基本的に、私の父のような癌を患った重篤な患者ばかりを相手にしなければならないからです。
たくさんの患者の死を見てきているだろうし、それを悲しむ家族もたくさん見てきているのでしょう。その先生が言うことなので、説得力があるだけに辛いものがありました。
父を半年では死なせない
以上の通り、医師の話は非常に悲観的なものではありましたが、私としては、それでも父がそんなにすぐに死ぬわけがないと強く思っていました。
確かに、リハビリによる回復のペースは緩やかになりつつありましたし、その後もかなりの後遺症が残ったままです。
しかし、父の癌は脳に転移した腫瘍が残っているだけで、原発巣の肺がんは摘出できています。
目視できないほどのミクロの癌細胞が肺がんの摘出前に飛んで、依然として体のどこかで肥大してくる危険性はありましたが、それらも早めに発見して叩くことができれば、怖くはないと思っていました。

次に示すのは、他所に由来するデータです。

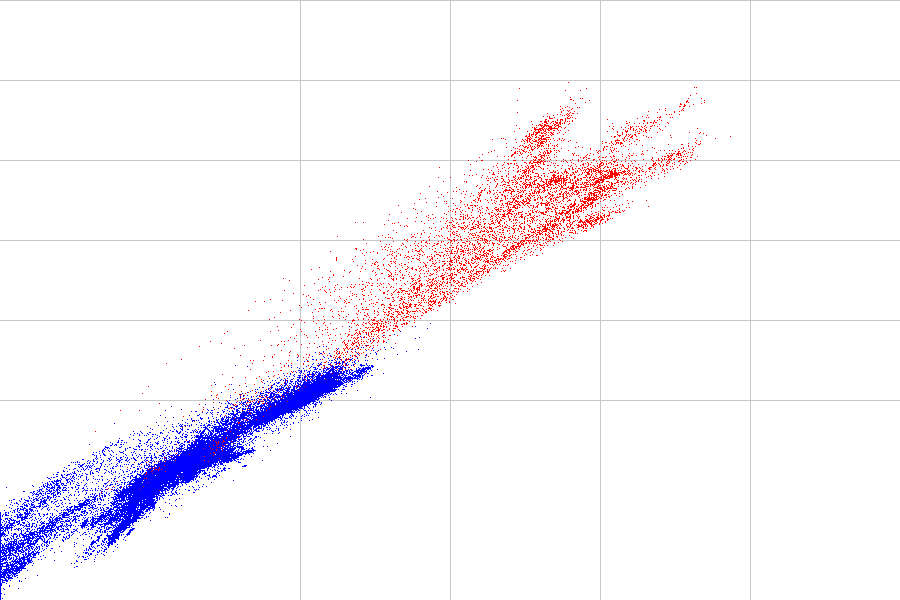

また、退院すれば春ウコンをガンガン飲ませて、顕在化していない癌は発生させないようにしようとも考えていました。
※春ウコンについて書いた記事は以下の通りです。
そんなこんなで、医師に何を言われようとも、この時の私には、父はまだまだ絶対に生きられるという確信を強く感じていたのです。
なぜだかわからないのですが、そう強く思えました。
こういった根拠のない確信を、経験豊富な医師の言葉よりも信じてしまったわけです。もちろん、不安が全くなかったわけではありませんよ!
おわりに
父がリハビリによって、大きな回復傾向を示してくれましたが、医師のさからの余命は依然として半年のままでした。
しかし、父は実際には、私が確信していたように、その後も新たな癌が再発することはなく、半年どころが、一年半以上経過した現在でも生き続けることができています。
前頭葉に残った脳腫瘍が悪化して、元気とはとても言えませんが、即座に命の危険があるわけではありません。
そのため、もし医者から余命を宣告されたとしても、私の父のように生き長らえること可能性は充分にあると思います。
癌の種類や、発生場所などによっても、その如何はさまざまであるとは思いますが、希望を持つことも、時には大切かと思います(希望的観測をし過ぎて一喜一憂するのも辛いんですけどね)。